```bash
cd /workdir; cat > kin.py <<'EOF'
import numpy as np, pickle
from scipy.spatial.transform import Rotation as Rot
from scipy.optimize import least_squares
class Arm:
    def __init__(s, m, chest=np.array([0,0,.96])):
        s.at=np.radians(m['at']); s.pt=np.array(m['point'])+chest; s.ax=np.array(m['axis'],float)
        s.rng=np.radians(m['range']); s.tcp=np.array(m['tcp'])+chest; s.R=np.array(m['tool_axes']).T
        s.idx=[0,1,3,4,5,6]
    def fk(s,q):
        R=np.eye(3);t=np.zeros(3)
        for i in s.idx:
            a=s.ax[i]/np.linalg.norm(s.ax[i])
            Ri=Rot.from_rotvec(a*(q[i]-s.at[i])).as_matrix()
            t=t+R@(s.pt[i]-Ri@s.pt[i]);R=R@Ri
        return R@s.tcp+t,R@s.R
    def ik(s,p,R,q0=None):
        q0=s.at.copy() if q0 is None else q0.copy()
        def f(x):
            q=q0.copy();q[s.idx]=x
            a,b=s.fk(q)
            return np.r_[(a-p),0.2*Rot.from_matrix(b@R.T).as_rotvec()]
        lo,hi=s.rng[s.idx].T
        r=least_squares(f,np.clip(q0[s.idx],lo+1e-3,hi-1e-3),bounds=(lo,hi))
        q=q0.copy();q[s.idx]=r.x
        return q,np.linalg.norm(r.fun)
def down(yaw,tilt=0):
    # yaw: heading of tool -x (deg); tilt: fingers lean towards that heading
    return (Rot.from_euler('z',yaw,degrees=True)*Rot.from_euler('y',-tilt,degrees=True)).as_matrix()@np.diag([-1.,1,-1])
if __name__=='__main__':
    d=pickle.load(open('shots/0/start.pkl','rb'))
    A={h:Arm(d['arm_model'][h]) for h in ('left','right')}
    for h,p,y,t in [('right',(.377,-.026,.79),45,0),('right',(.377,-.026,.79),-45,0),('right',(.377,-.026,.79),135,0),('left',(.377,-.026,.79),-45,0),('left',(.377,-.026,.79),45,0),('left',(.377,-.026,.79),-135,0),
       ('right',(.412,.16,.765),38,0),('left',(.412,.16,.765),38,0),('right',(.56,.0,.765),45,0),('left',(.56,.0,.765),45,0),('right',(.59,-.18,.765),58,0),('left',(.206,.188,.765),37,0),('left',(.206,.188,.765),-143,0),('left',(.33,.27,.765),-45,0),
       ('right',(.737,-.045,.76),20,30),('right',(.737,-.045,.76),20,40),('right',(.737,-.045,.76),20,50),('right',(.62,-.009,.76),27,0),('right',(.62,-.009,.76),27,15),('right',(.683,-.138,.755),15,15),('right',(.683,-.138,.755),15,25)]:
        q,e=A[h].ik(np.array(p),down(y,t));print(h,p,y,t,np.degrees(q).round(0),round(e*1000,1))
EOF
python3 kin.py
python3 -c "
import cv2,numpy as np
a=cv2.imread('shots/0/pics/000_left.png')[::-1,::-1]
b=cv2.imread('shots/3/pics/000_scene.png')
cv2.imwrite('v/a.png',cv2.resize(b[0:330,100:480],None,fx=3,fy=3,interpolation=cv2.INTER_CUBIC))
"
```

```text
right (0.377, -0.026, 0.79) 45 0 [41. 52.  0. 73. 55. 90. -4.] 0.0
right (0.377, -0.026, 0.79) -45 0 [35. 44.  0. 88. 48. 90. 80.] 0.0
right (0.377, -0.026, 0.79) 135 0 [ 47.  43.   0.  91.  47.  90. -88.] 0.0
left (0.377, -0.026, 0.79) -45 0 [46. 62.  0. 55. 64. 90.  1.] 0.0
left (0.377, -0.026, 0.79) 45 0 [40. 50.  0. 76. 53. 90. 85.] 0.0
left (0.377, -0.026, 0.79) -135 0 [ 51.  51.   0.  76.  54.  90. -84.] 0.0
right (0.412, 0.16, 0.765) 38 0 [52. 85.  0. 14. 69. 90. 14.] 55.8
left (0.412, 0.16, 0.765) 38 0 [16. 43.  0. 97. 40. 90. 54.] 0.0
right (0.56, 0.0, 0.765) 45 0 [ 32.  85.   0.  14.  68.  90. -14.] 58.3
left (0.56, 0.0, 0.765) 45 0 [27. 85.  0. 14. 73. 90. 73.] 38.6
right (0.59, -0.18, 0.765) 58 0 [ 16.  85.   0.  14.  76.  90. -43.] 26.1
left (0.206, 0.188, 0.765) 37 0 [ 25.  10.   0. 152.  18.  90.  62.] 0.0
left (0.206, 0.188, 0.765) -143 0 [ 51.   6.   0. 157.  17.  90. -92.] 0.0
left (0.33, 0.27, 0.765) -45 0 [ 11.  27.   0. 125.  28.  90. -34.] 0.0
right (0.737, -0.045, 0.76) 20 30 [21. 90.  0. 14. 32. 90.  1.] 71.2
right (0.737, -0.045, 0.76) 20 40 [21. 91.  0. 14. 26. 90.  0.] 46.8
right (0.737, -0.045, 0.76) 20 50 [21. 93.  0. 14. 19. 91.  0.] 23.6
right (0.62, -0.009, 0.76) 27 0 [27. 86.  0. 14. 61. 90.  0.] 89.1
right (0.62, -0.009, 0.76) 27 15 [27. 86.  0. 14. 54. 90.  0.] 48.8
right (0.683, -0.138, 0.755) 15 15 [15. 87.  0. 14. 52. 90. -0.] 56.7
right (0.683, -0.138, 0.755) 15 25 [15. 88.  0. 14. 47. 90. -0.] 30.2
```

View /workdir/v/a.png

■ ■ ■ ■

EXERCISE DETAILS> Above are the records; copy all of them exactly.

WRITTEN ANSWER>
```bash
cd /workdir; cat > kin.py <<'EOF'
import numpy as np, pickle
from scipy.spatial.transform import Rotation as Rot
from scipy.optimize import least_squares
class Arm:
    def __init__(s, m, chest=np.array([0,0,.96])):
        s.at=np.radians(m['at']); s.pt=np.array(m['point'])+chest; s.ax=np.array(m['axis'],float)
        s.rng=np.radians(m['range']); s.tcp=np.array(m['tcp'])+chest; s.R=np.array(m['tool_axes']).T
        s.idx=[0,1,3,4,5,6]
    def fk(s,q):
        R=np.eye(3);t=np.zeros(3)
        for i in s.idx:
            a=s.ax[i]/np.linalg.norm(s.ax[i])
            Ri=Rot.from_rotvec(a*(q[i]-s.at[i])).as_matrix()
            t=t+R@(s.pt[i]-Ri@s.pt[i]);R=R@Ri
        return R@s.tcp+t,R@s.R
    def ik(s,p,R,q0=None):
        q0=s.at.copy() if q0 is None else q0.copy()
        def f(x):
            q=q0.copy();q[s.idx]=x
            a,b=s.fk(q)
            return np.r_[(a-p),0.2*Rot.from_matrix(b@R.T).as_rotvec()]
        lo,hi=s.rng[s.idx].T
        r=least_squares(f,np.clip(q0[s.idx],lo+1e-3,hi-1e-3),bounds=(lo,hi))
        q=q0.copy();q[s.idx]=r.x
        return q,np.linalg.norm(r.fun)
def down(yaw,tilt=0):
    # yaw: heading of tool -x (deg); tilt: fingers lean towards that heading
    return (Rot.from_euler('z',yaw,degrees=True)*Rot.from_euler('y',-tilt,degrees=True)).as_matrix()@np.diag([-1.,1,-1])
if __name__=='__main__':
    d=pickle.load(open('shots/0/start.pkl','rb'))
    A={h:Arm(d['arm_model'][h]) for h in ('left','right')}
    for h,p,y,t in [('right',(.377,-.026,.79),45,0),('right',(.377,-.026,.79),-45,0),('right',(.377,-.026,.79),135,0),('left',(.377,-.026,.79),-45,0),('left',(.377,-.026,.79),45,0),('left',(.377,-.026,.79),-135,0),
       ('right',(.412,.16,.765),38,0),('left',(.412,.16,.765),38,0),('right',(.56,.0,.765),45,0),('left',(.56,.0,.765),45,0),('right',(.59,-.18,.765),58,0),('left',(.206,.188,.765),37,0),('left',(.206,.188,.765),-143,0),('left',(.33,.27,.765),-45,0),
       ('right',(.737,-.045,.76),20,30),('right',(.737,-.045,.76),20,40),('right',(.737,-.045,.76),20,50),('right',(.62,-.009,.76),27,0),('right',(.62,-.009,.76),27,15),('right',(.683,-.138,.755),15,15),('right',(.683,-.138,.755),15,25)]:
        q,e=A[h].ik(np.array(p),down(y,t));print(h,p,y,t,np.degrees(q).round(0),round(e*1000,1))
EOF
python3 kin.py
python3 -c "
import cv2,numpy as np
a=cv2.imread('shots/0/pics/000_left.png')[::-1,::-1]
b=cv2.imread('shots/3/pics/000_scene.png')
cv2.imwrite('v/a.png',cv2.resize(b[0:330,100:480],None,fx=3,fy=3,interpolation=cv2.INTER_CUBIC))
"
```

```text
right (0.377, -0.026, 0.79) 45 0 [41. 52.  0. 73. 55. 90. -4.] 0.0
right (0.377, -0.026, 0.79) -45 0 [35. 44.  0. 88. 48. 90. 80.] 0.0
right (0.377, -0.026, 0.79) 135 0 [ 47.  43.   0.  91.  47.  90. -88.] 0.0
left (0.377, -0.026, 0.79) -45 0 [46. 62.  0. 55. 64. 90.  1.] 0.0
left (0.377, -0.026, 0.79) 45 0 [40. 50.  0. 76. 53. 90. 85.] 0.0
left (0.377, -0.026, 0.79) -135 0 [ 51.  51.   0.  76.  54.  90. -84.] 0.0
right (0.412, 0.16, 0.765) 38 0 [52. 85.  0. 14. 69. 90. 14.] 55.8
left (0.412, 0.16, 0.765) 38 0 [16. 43.  0. 97. 40. 90. 54.] 0.0
right (0.56, 0.0, 0.765) 45 0 [ 32.  85.   0.  14.  68.  90. -14.] 58.3
left (0.56, 0.0, 0.765) 45 0 [27. 85.  0. 14. 73. 90. 73.] 38.6
right (0.59, -0.18, 0.765) 58 0 [ 16.  85.   0.  14.  76.  90. -43.] 26.1
left (0.206, 0.188, 0.765) 37 0 [ 25.  10.   0. 152.  18.  90.  62.] 0.0
left (0.206, 0.188, 0.765) -143 0 [ 51.   6.   0. 157.  17.  90. -92.] 0.0
left (0.33, 0.27, 0.765) -45 0 [ 11.  27.   0. 125.  28.  90. -34.] 0.0
right (0.737, -0.045, 0.76) 20 30 [21. 90.  0. 14. 32. 90.  1.] 71.2
right (0.737, -0.045, 0.76) 20 40 [21. 91.  0. 14. 26. 90.  0.] 46.8
right (0.737, -0.045, 0.76) 20 50 [21. 93.  0. 14. 19. 91.  0.] 23.6
right (0.62, -0.009, 0.76) 27 0 [27. 86.  0. 14. 61. 90.  0.] 89.1
right (0.62, -0.009, 0.76) 27 15 [27. 86.  0. 14. 54. 90.  0.] 48.8
right (0.683, -0.138, 0.755) 15 15 [15. 87.  0. 14. 52. 90. -0.] 56.7
right (0.683, -0.138, 0.755) 15 25 [15. 88.  0. 14. 47. 90. -0.] 30.2
```

View /workdir/v/a.png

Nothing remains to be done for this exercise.